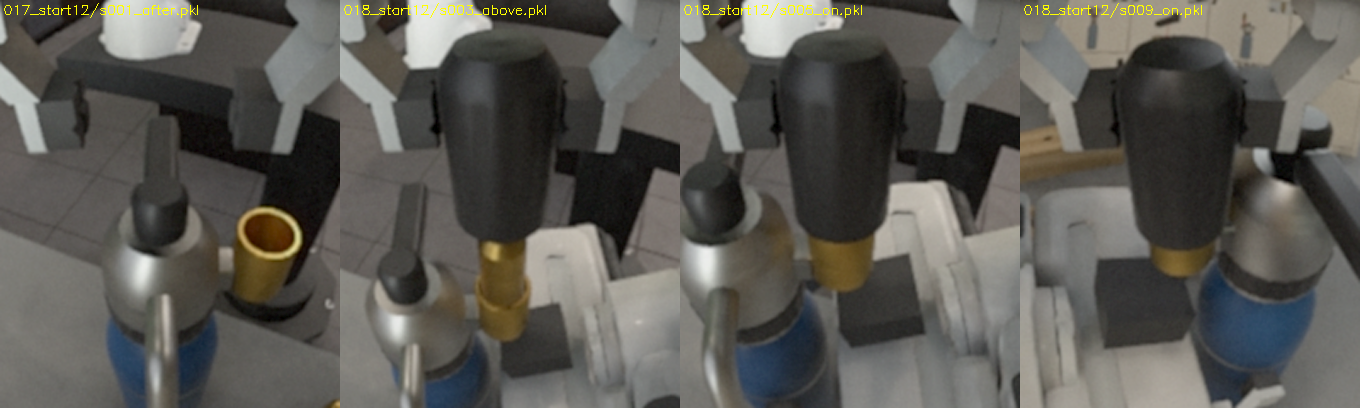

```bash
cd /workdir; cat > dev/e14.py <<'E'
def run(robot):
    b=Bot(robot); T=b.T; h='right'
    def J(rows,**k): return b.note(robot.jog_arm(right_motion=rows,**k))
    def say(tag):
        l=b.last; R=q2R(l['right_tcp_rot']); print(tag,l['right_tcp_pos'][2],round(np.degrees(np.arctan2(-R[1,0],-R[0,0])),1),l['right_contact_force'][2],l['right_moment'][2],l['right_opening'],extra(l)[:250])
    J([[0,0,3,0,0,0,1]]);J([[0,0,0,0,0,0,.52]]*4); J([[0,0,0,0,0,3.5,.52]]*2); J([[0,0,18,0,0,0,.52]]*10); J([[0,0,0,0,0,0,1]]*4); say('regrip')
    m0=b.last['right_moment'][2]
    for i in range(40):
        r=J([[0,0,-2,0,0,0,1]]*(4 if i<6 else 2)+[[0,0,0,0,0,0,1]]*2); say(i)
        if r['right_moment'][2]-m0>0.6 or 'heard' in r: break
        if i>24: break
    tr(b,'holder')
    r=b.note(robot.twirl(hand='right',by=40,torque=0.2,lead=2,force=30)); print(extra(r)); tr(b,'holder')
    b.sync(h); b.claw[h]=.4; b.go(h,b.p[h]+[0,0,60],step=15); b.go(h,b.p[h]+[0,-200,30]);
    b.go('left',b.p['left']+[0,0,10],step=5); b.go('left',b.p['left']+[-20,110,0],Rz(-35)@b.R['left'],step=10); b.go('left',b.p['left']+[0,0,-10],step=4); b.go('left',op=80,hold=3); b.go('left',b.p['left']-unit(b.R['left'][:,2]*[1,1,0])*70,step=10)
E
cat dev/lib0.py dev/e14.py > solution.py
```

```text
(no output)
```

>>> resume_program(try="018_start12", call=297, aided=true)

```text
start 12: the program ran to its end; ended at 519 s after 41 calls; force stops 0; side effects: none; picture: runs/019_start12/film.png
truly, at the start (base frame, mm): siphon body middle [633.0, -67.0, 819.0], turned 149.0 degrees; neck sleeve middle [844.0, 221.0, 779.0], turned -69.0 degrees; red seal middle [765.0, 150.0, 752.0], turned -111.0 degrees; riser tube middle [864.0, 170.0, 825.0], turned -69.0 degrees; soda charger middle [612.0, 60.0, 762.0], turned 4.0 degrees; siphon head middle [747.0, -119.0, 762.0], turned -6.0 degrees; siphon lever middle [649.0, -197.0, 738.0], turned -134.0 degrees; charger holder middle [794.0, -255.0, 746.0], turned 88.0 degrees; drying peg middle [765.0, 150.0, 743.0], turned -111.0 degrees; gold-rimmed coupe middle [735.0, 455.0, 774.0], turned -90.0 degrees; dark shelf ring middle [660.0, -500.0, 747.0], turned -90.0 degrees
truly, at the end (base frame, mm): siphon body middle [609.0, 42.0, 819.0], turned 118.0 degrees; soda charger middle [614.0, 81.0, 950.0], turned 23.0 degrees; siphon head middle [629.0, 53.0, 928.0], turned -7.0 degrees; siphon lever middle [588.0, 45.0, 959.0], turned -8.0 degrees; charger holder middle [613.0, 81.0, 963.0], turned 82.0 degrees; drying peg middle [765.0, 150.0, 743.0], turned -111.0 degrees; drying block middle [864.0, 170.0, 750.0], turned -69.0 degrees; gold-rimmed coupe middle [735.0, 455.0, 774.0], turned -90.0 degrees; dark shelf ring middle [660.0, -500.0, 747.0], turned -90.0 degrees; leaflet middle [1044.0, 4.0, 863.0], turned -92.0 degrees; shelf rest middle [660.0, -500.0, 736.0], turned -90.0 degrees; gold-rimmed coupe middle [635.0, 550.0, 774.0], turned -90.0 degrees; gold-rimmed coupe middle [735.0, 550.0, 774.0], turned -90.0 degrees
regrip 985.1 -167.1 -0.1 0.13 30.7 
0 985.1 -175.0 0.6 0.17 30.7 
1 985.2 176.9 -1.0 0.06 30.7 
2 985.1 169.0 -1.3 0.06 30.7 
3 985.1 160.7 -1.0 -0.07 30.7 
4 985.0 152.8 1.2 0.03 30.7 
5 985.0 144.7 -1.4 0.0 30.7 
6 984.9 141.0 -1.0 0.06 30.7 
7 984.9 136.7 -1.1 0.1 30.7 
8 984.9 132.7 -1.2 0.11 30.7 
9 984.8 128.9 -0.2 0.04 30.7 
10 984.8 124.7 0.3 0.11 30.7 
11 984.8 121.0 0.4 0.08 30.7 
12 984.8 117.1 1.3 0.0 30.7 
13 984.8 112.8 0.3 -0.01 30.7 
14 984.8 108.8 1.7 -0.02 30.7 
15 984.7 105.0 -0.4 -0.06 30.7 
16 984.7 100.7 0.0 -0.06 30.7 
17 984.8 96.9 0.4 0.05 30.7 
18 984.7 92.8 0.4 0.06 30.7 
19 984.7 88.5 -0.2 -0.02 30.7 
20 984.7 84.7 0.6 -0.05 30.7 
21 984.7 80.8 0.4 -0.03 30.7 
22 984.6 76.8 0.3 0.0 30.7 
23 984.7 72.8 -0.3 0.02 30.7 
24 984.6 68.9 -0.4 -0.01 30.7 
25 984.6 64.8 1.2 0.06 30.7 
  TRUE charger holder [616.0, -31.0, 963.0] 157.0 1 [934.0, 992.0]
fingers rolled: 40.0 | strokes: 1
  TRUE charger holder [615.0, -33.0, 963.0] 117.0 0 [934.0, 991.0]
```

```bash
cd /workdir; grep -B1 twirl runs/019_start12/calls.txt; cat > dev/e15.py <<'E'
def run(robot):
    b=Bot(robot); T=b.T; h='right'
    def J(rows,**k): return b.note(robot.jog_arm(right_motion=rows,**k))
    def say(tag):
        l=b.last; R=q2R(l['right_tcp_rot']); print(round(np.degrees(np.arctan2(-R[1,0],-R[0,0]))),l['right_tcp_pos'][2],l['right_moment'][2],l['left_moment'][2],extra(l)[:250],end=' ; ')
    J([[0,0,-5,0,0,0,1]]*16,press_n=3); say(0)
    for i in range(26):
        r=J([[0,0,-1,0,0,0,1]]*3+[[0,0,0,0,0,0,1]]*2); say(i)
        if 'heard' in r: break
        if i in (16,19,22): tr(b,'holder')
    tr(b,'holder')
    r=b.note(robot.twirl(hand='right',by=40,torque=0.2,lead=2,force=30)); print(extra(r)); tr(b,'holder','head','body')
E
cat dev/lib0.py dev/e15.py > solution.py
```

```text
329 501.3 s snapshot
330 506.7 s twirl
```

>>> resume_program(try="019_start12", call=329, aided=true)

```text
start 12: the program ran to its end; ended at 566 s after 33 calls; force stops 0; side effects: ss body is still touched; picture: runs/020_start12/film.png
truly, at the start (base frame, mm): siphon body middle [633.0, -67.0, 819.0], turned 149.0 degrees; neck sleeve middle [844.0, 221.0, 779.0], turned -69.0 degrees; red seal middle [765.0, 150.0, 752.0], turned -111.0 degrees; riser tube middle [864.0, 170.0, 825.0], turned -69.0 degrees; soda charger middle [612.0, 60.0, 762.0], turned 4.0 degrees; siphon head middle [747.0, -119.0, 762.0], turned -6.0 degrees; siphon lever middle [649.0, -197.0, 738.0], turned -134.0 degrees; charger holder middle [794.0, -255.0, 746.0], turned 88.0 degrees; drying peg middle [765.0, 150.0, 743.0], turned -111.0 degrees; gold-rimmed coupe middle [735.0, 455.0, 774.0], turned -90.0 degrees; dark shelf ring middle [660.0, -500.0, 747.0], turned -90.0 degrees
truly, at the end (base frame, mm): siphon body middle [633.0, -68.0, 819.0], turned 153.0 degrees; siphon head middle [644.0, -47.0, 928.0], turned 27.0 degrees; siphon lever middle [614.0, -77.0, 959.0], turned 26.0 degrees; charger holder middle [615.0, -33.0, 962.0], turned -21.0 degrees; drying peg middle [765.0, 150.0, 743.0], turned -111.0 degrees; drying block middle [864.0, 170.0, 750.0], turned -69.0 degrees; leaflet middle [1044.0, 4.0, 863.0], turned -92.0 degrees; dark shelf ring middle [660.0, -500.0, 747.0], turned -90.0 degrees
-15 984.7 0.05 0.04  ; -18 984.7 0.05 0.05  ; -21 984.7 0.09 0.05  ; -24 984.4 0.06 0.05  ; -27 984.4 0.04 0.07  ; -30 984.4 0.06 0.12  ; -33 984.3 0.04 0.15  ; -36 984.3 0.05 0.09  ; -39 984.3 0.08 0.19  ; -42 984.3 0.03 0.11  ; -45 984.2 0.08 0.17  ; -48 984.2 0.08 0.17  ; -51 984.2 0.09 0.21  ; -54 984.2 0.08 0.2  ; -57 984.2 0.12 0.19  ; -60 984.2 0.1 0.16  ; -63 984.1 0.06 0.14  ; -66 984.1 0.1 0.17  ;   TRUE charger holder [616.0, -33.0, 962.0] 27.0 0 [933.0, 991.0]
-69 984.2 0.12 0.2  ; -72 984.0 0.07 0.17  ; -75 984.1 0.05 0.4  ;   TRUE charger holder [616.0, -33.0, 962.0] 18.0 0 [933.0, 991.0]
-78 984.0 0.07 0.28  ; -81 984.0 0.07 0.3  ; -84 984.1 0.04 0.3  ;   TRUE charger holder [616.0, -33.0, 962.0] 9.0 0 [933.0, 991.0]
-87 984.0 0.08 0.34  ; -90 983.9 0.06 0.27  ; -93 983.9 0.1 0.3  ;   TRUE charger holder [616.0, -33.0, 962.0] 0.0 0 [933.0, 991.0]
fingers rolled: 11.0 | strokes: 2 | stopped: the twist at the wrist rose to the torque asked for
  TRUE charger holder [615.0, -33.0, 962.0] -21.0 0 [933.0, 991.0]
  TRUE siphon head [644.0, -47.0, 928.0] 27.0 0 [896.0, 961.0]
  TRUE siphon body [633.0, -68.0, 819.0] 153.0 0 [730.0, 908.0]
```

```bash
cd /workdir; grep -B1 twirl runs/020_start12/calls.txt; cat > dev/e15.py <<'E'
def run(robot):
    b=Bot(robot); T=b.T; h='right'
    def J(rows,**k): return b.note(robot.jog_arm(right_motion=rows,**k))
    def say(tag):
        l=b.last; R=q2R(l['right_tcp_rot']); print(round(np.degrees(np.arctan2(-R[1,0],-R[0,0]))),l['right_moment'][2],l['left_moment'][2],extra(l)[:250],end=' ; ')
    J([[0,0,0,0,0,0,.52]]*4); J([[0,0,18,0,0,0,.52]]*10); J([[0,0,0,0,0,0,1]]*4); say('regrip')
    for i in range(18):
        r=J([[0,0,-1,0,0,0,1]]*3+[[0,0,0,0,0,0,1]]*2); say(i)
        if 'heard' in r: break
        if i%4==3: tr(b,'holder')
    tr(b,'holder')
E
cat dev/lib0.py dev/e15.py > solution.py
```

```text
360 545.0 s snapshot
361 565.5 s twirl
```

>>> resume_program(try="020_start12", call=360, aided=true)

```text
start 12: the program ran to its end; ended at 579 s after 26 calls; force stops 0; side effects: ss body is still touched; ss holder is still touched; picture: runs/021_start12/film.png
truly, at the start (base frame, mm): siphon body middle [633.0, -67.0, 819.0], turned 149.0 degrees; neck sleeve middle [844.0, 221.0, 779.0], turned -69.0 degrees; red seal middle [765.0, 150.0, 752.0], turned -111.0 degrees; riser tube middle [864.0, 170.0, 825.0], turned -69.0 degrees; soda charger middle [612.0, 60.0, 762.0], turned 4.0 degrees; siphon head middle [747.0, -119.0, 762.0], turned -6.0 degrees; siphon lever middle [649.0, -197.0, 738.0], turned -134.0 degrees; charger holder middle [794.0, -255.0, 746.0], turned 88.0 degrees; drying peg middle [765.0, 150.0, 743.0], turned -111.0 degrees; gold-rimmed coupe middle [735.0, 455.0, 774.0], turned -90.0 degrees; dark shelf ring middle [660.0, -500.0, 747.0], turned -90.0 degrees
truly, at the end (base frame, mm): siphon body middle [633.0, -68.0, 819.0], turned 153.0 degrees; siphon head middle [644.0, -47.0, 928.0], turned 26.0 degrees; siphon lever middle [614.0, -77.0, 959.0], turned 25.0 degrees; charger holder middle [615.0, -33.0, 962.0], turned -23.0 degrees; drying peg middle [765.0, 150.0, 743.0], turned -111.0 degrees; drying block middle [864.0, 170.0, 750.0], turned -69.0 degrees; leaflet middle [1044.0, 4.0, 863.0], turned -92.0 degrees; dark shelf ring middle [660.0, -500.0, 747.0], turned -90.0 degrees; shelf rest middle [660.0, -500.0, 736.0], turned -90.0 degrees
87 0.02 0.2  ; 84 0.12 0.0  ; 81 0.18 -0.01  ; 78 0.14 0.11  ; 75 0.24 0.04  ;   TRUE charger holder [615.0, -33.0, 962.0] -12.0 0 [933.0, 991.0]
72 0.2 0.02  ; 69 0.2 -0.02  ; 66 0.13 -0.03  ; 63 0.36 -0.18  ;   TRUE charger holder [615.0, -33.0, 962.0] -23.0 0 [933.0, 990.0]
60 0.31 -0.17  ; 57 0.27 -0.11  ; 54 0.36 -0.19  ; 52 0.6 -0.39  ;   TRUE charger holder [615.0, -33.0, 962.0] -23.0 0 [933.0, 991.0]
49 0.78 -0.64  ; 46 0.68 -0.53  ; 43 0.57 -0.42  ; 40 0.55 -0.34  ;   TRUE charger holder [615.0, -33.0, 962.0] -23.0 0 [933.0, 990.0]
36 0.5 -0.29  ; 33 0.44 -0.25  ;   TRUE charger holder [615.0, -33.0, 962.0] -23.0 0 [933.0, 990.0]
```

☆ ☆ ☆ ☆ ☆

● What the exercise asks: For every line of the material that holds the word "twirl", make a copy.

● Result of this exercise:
    r=b.note(robot.twirl(hand='right',by=40,torque=0.2,lead=2,force=30)); print(extra(r)); tr(b,'holder')
cd /workdir; grep -B1 twirl runs/019_start12/calls.txt; cat > dev/e15.py <<'E'
    r=b.note(robot.twirl(hand='right',by=40,torque=0.2,lead=2,force=30)); print(extra(r)); tr(b,'holder','head','body')
330 506.7 s twirl
cd /workdir; grep -B1 twirl runs/020_start12/calls.txt; cat > dev/e15.py <<'E'
361 565.5 s twirl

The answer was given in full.